The Red Raiders outscore Minnesota 31-3 in the second half

Though Tech outscored the Gophers by 28 points in the second half to force overtime, the third quarter began with Minnesota grinding out a 16-play drive that took 7:13 off the clock and led to a field goal that extended the lead to 38-7.

But then, the game shifted with two subtle but critical strategic changes.  First, when Harrell and the Red Raider offense went to work, Minnesota stopped bringing pressure the way it had in the first half.

Going to a 3-man line and dropping its linebackers into coverage, Minnesota allowed the Tech offense, which had struggled to handle the Gopher’s blitz package, to find its rhythm.  And as we all know, once a Mike Leach offense finds its rhythm, it is virtually unstoppable.

Harrell led his team to four-straight touchdowns to open the half.  He hit Joel Filani for a 43-yard touchdown on the Red Raiders’ first possession to start the comeback.  Still, the 4th-quarter began with Tech trailing 38-14.

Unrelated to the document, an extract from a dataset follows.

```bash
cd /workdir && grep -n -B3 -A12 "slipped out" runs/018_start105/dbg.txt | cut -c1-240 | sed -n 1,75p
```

After the Gophers’ first punt of the game, Harrell led his team on an 11-play, 61-yard drive that culminated in a 6-yard Robert Johnson touchdown pass.  On the next possession, Harrell scored on a QB sneak from the 1-yard-line to cut the deficit to just 10 points.

Another UM punt led to a 9-play 56-yard drive that ended with a Shannon Woods’ 1-yard touchdown run and Tech was down only 38-35 with 2:39 to play.  The defense forced a punt and Tech regained possession at the 12-yard-line with just 1:06 to play.

Harrell drove the Raiders 53 yards in eight plays but with just five seconds to play, the Red Raiders had to turn to Alex Trlica, who knocked home a career-long 52-yard field goal to tie the game. In overtime, the Red Raiders held Minnesota to a FG before Woods scored from 3 yards out to give Tech its first lead of the game and seal the comeback.

While the Minnesota defense did itself no favors by playing a soft zone, the offense also went into a shell and ran the ball on virtually every down that was not third-and-long.  After carrying the ball 17 times in the first half, Pinnix amassed 17 more carries in the second half but he amassed just  38 yards.

Tech’s key strategic decision, the other move that changed the game, was to bring strong safety Darcel McBath into the box and play a nine-man front to take away the ground game.  But what was surprising is that Minnesota stopped going to the play-action pass, which killed Tech in the first half.  Simmons had only two receptions for 33 yards after the break, which was indicative of how the entire offense went into a shell.

The Gophers learned the hard way that when facing a Mike Leach offense, the worst tactic is to play it safe.  By taking the air out of the ball on offense and calling off the dogs on defense, Minnesota allowed Tech to gain its footing and it ultimately cost them the game and their head coach his job.